The classic example is tchanging the following to allman/gnu style braces would break it in JavaScript:

    // works, returns {a:1,b:2}
    return {
        a: 1,
        b: 2
    }

    // semicolon inserted after return, returns undefined
    return
    {
        a: 1,
        b: 2
    }


Not too lean too heavily on the crutch of tooling, but it bothers me that this type of error can "slip through the cracks". Our tooling should make it patently obvious that this is a problem (before the code can be tested) if not automatically fixing it.
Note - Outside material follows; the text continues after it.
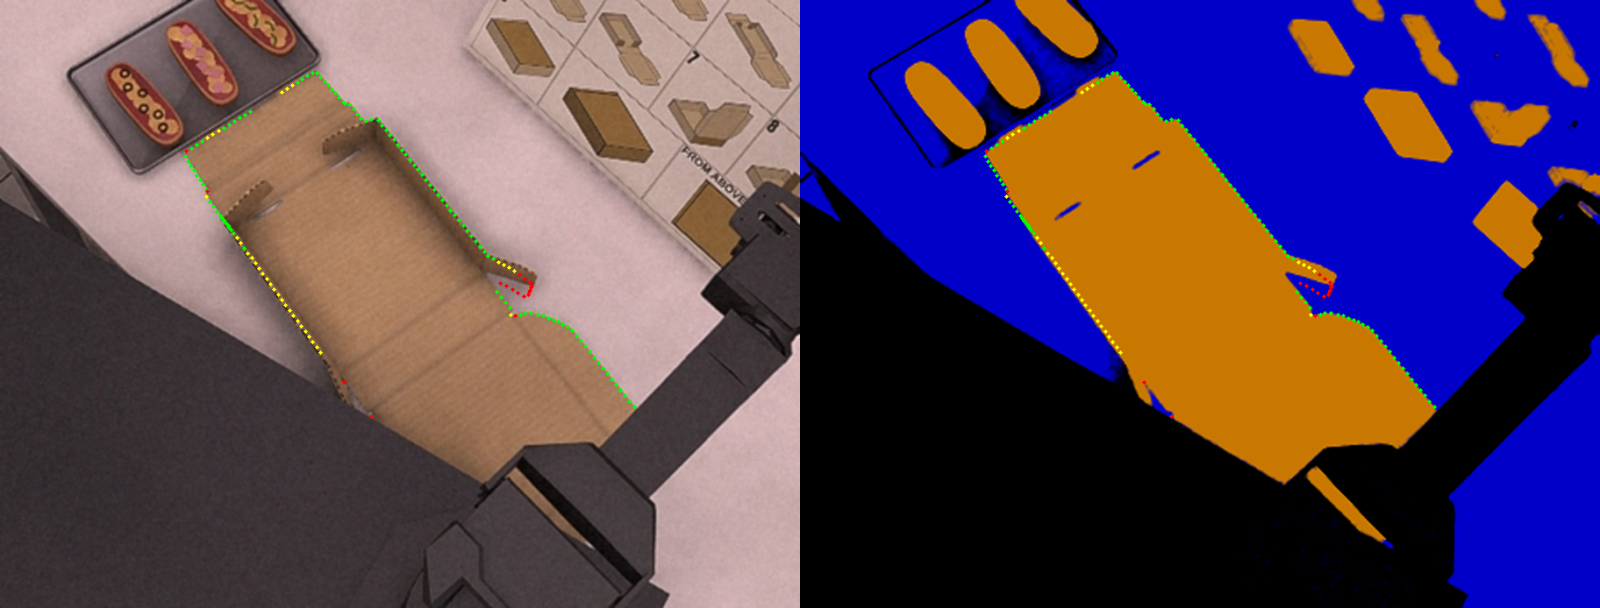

Indeed many tools (IDEs) do correct these kinds of problems, and it strikes me as silly that we have to worry about the execution of programs failing because of these types of typos/bugs.


The article also states that a comma is required between variable declarations is one of the least important pieces of information in this code.

That is wrong. The comma is not incidental, it is an operator that tells you the next declaration is locally scoped. A missing comma changes the result of all following assignments.


I don't know JavaScript, but I found it easy to interpret the commas as ditto marks, essentially reminding you that there's an implicit var before each declaration. Even without understanding the original reasons behind the convention, I'm not convinced the OP made an improvement.